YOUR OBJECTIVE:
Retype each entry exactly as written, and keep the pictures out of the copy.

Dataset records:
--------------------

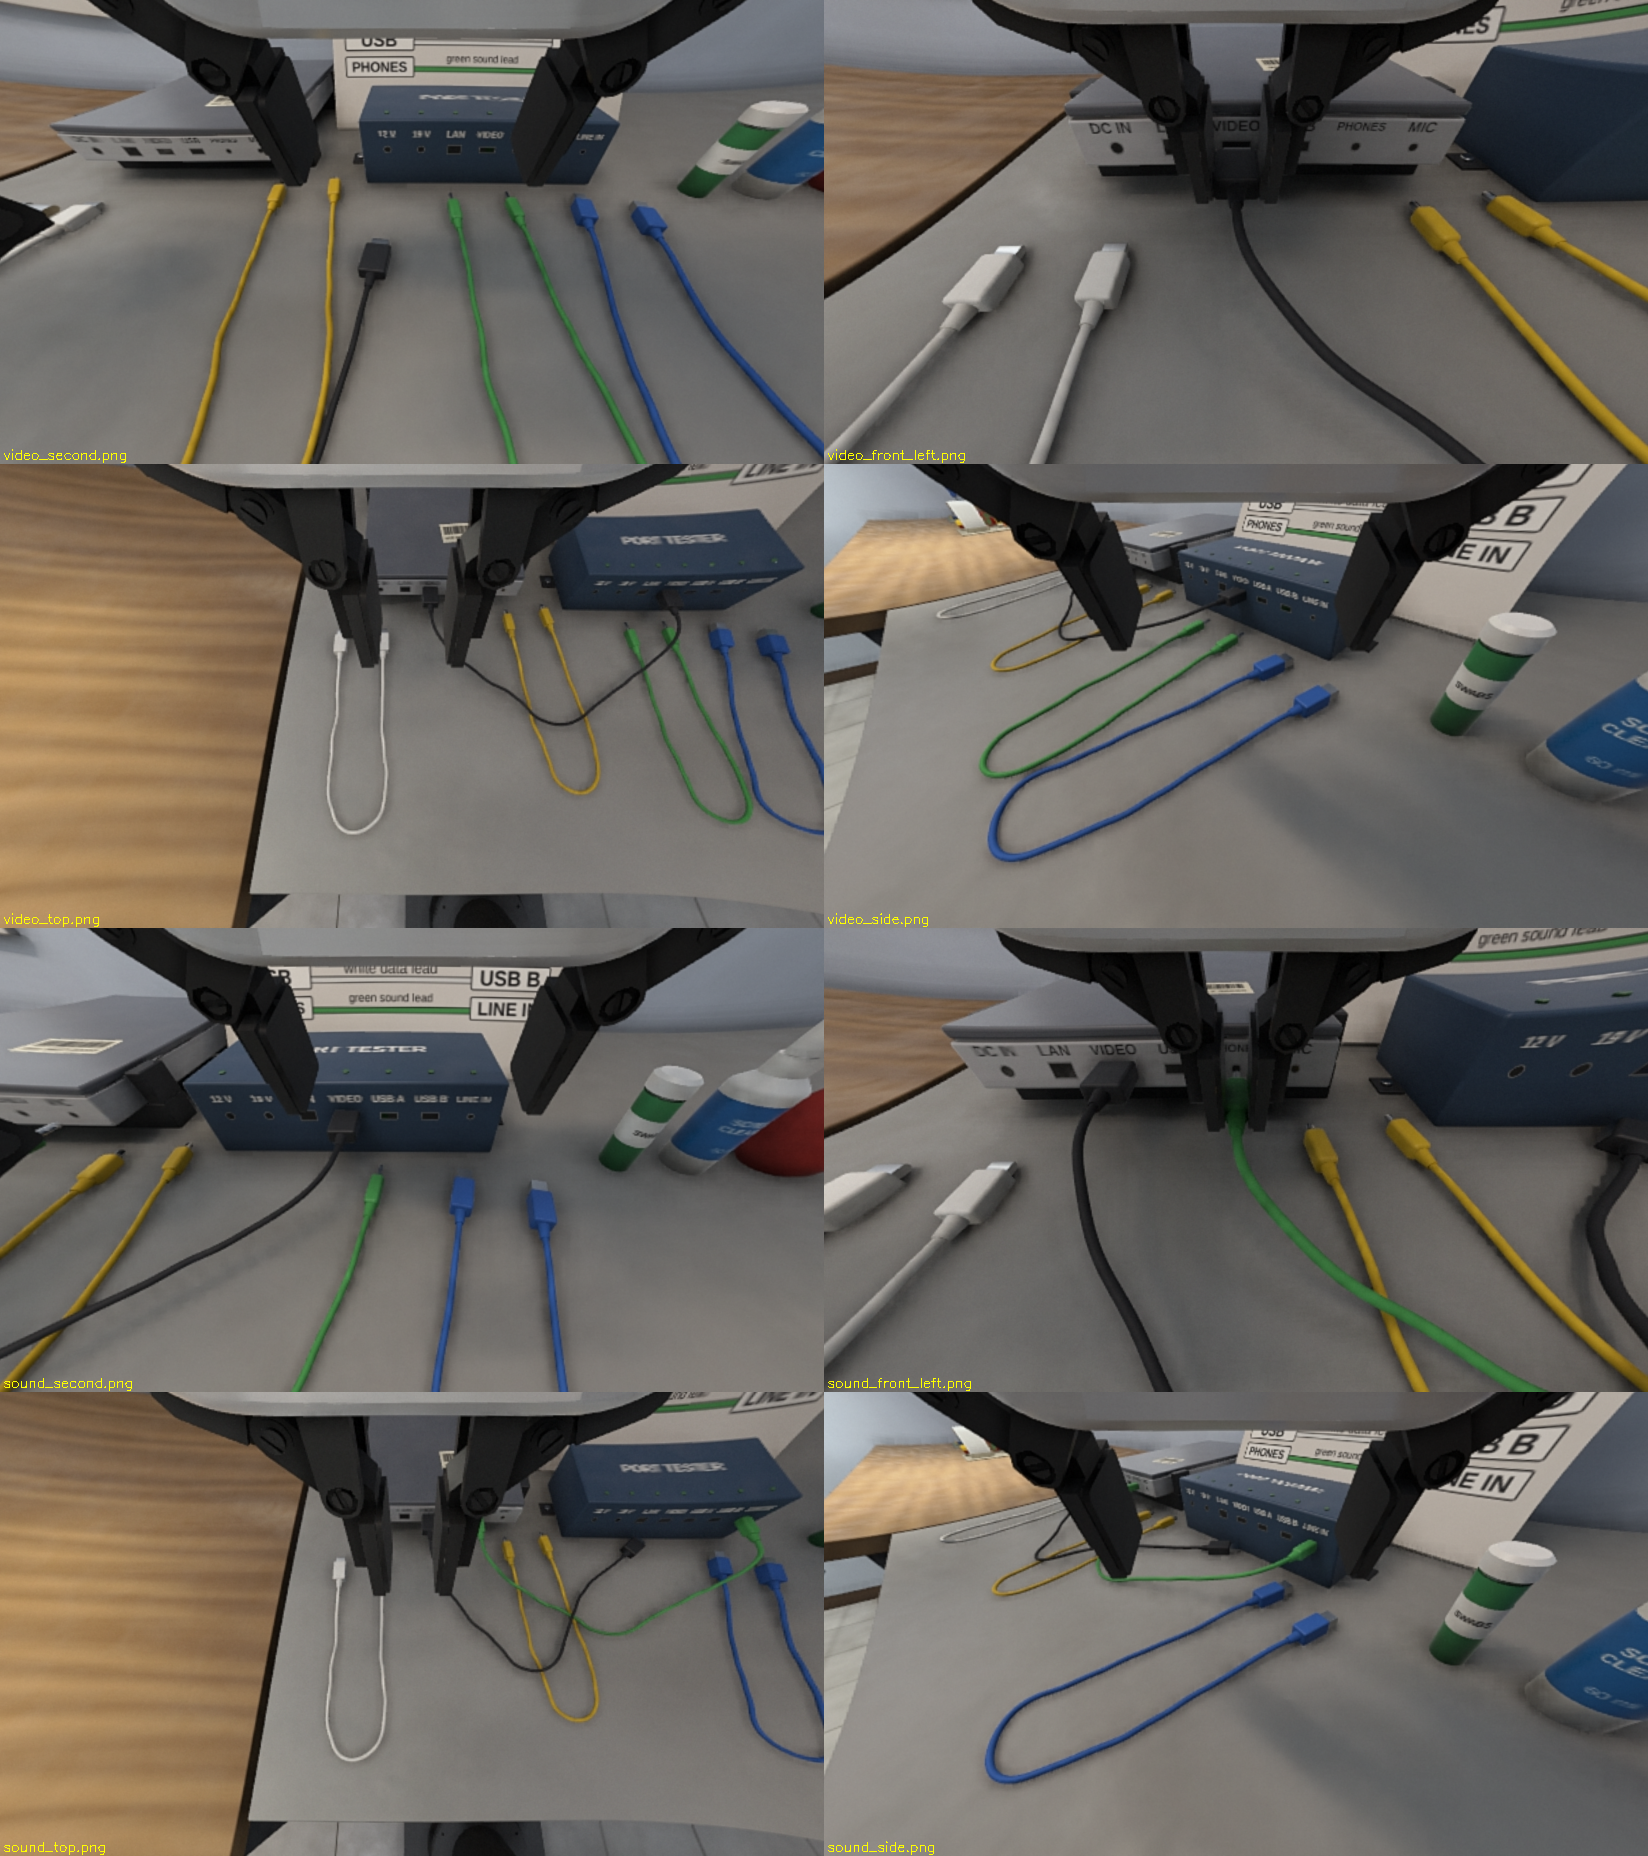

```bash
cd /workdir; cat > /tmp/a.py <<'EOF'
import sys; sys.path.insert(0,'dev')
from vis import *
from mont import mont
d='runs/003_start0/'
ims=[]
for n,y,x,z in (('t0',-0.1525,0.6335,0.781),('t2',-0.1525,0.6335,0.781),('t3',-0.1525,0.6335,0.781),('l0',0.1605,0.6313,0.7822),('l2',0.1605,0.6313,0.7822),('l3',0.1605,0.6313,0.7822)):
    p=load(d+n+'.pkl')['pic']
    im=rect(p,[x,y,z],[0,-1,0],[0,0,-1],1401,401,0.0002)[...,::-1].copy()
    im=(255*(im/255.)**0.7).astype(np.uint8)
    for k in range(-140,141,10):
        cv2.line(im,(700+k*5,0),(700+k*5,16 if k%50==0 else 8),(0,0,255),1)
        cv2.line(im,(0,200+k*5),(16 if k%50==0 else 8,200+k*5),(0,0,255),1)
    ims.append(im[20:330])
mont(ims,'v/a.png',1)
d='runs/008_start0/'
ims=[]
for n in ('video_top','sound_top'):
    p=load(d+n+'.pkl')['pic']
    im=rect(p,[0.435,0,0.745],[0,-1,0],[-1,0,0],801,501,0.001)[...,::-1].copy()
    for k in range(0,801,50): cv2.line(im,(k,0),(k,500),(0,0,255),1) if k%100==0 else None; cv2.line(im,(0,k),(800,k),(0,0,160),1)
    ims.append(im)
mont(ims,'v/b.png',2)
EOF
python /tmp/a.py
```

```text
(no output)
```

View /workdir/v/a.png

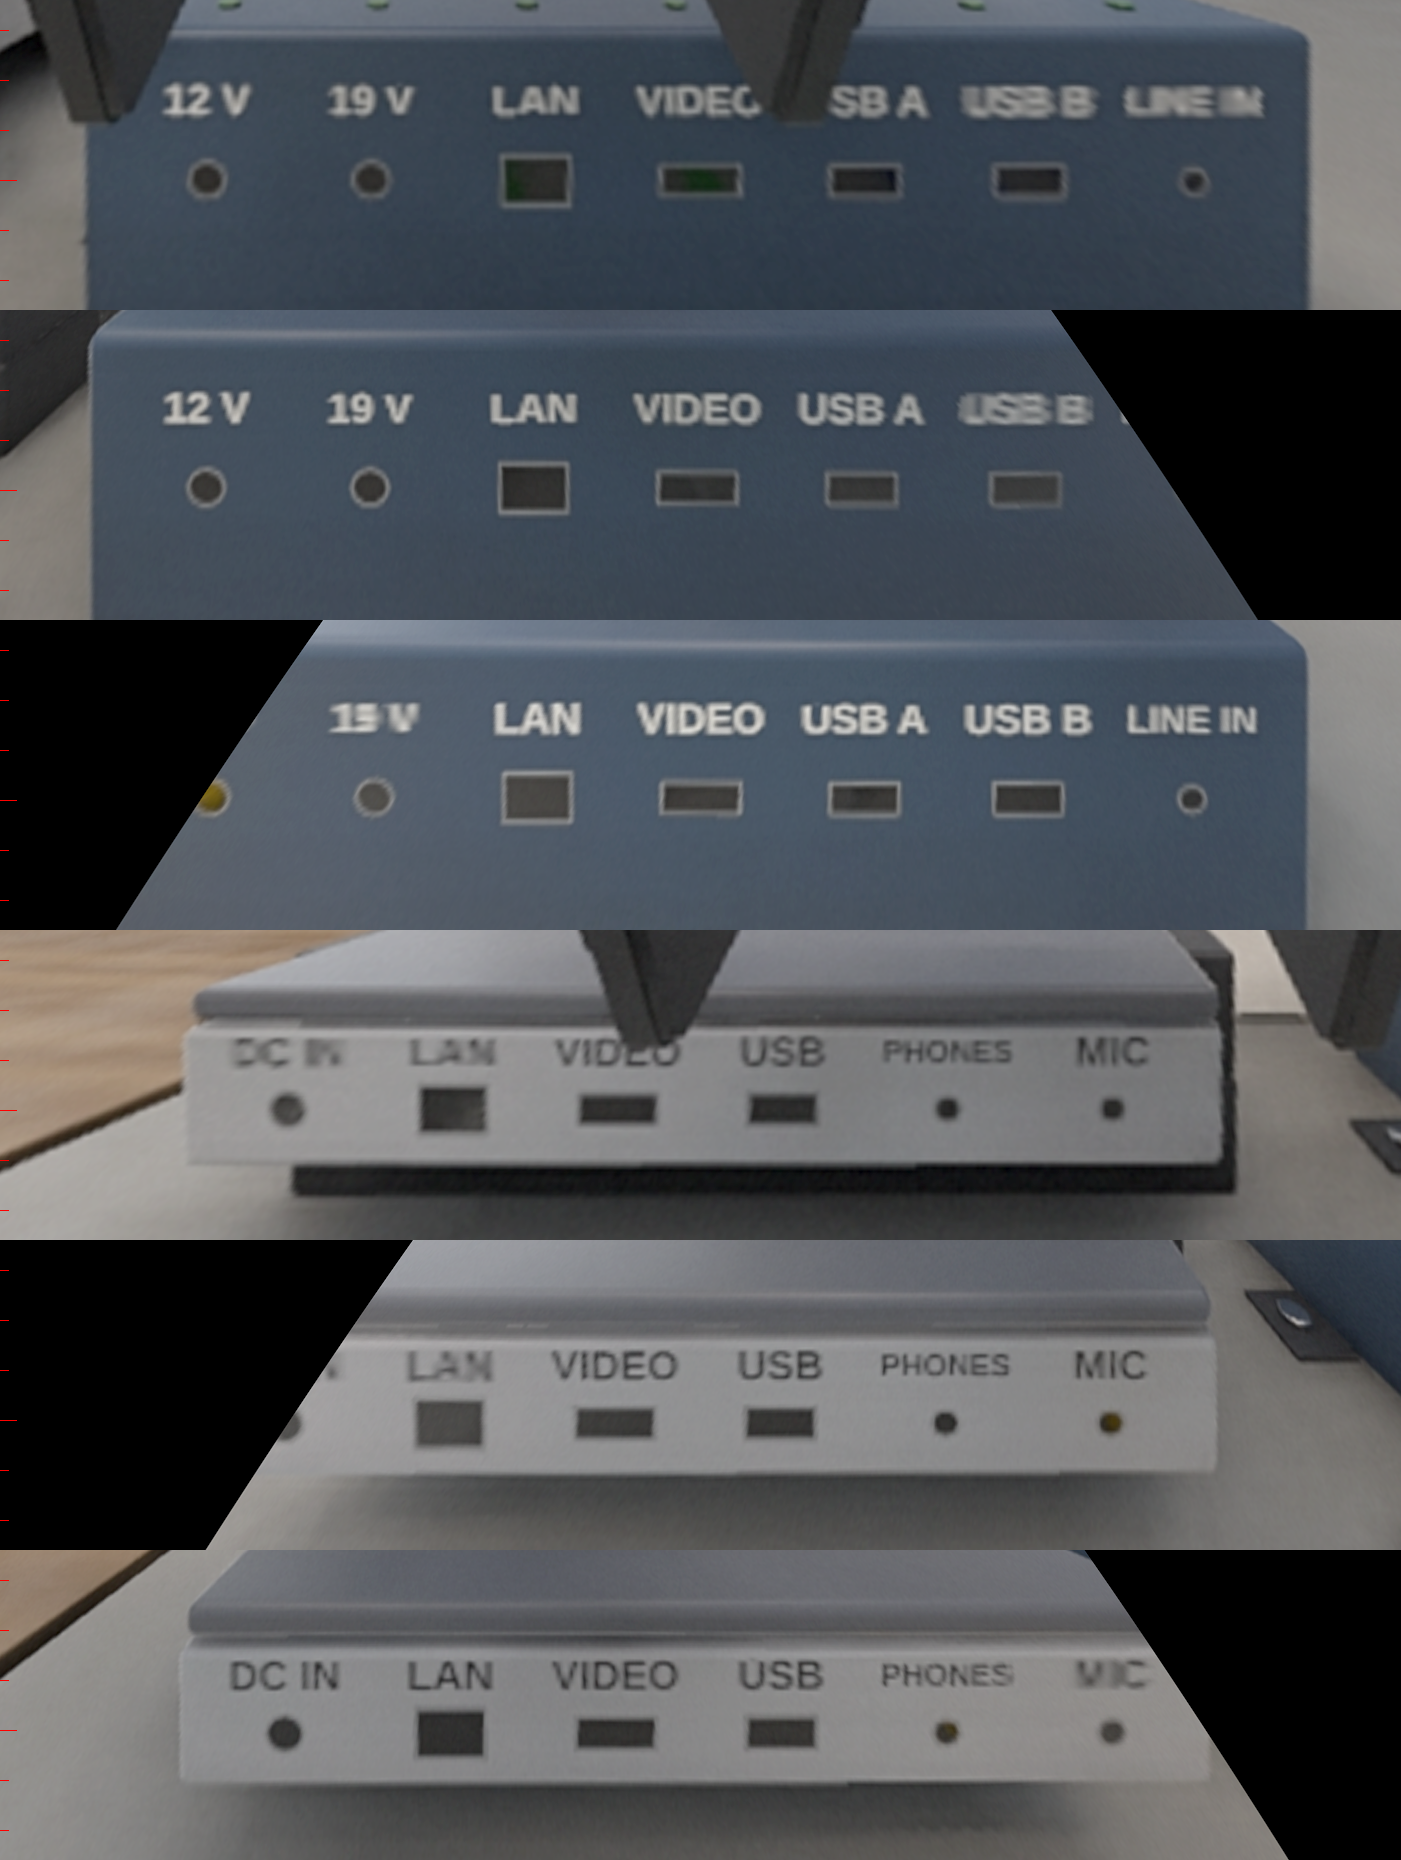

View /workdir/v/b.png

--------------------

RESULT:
```bash
cd /workdir; cat > /tmp/a.py <<'EOF'
import sys; sys.path.insert(0,'dev')
from vis import *
from mont import mont
d='runs/003_start0/'
ims=[]
for n,y,x,z in (('t0',-0.1525,0.6335,0.781),('t2',-0.1525,0.6335,0.781),('t3',-0.1525,0.6335,0.781),('l0',0.1605,0.6313,0.7822),('l2',0.1605,0.6313,0.7822),('l3',0.1605,0.6313,0.7822)):
    p=load(d+n+'.pkl')['pic']
    im=rect(p,[x,y,z],[0,-1,0],[0,0,-1],1401,401,0.0002)[...,::-1].copy()
    im=(255*(im/255.)**0.7).astype(np.uint8)
    for k in range(-140,141,10):
        cv2.line(im,(700+k*5,0),(700+k*5,16 if k%50==0 else 8),(0,0,255),1)
        cv2.line(im,(0,200+k*5),(16 if k%50==0 else 8,200+k*5),(0,0,255),1)
    ims.append(im[20:330])
mont(ims,'v/a.png',1)
d='runs/008_start0/'
ims=[]
for n in ('video_top','sound_top'):
    p=load(d+n+'.pkl')['pic']
    im=rect(p,[0.435,0,0.745],[0,-1,0],[-1,0,0],801,501,0.001)[...,::-1].copy()
    for k in range(0,801,50): cv2.line(im,(k,0),(k,500),(0,0,255),1) if k%100==0 else None; cv2.line(im,(0,k),(800,k),(0,0,160),1)
    ims.append(im)
mont(ims,'v/b.png',2)
EOF
python /tmp/a.py
```

```text
(no output)
```

View /workdir/v/a.png


View /workdir/v/b.png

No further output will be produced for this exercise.